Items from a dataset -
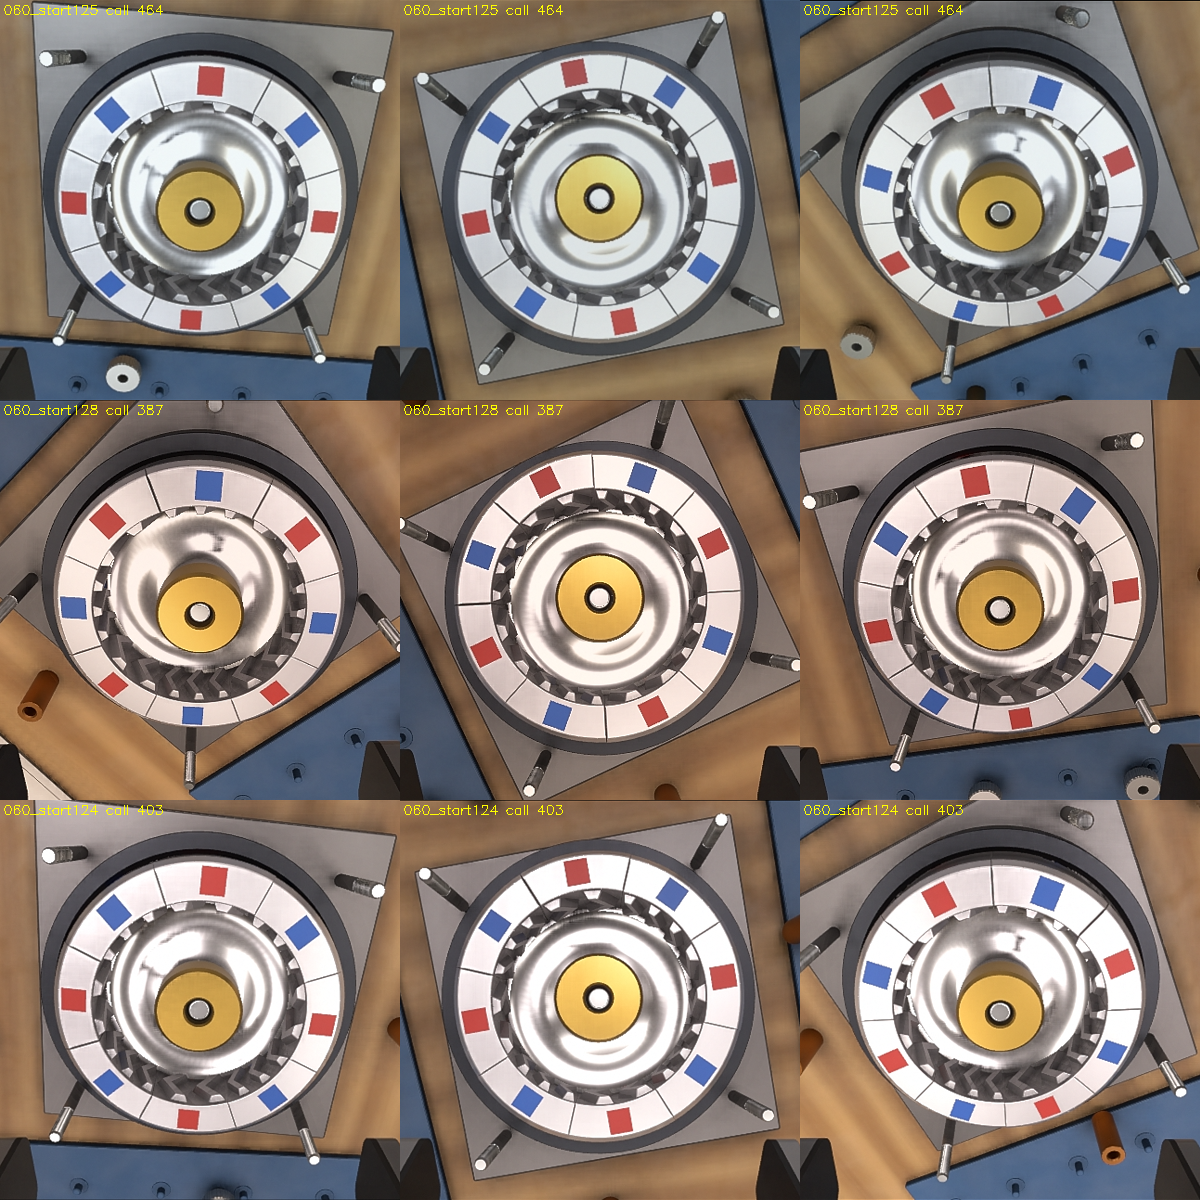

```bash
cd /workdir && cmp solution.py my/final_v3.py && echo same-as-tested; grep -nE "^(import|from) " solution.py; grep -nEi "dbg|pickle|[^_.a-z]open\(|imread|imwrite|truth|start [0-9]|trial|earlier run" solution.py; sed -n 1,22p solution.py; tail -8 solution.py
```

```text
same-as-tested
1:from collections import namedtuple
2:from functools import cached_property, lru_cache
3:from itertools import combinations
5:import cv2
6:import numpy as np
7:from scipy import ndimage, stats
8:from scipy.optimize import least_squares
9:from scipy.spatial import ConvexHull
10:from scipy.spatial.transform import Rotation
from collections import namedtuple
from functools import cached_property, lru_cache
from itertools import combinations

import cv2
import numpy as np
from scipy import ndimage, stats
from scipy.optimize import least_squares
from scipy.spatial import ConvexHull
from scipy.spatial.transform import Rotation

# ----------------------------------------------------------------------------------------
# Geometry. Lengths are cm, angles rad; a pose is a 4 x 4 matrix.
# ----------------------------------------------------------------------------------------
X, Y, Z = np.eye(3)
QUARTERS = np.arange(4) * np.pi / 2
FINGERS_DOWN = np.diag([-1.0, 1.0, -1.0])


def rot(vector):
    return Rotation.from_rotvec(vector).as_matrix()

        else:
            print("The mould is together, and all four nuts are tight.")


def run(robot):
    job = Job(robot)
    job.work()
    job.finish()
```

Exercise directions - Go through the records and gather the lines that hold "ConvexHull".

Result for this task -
9:from scipy.spatial import ConvexHull
from scipy.spatial import ConvexHull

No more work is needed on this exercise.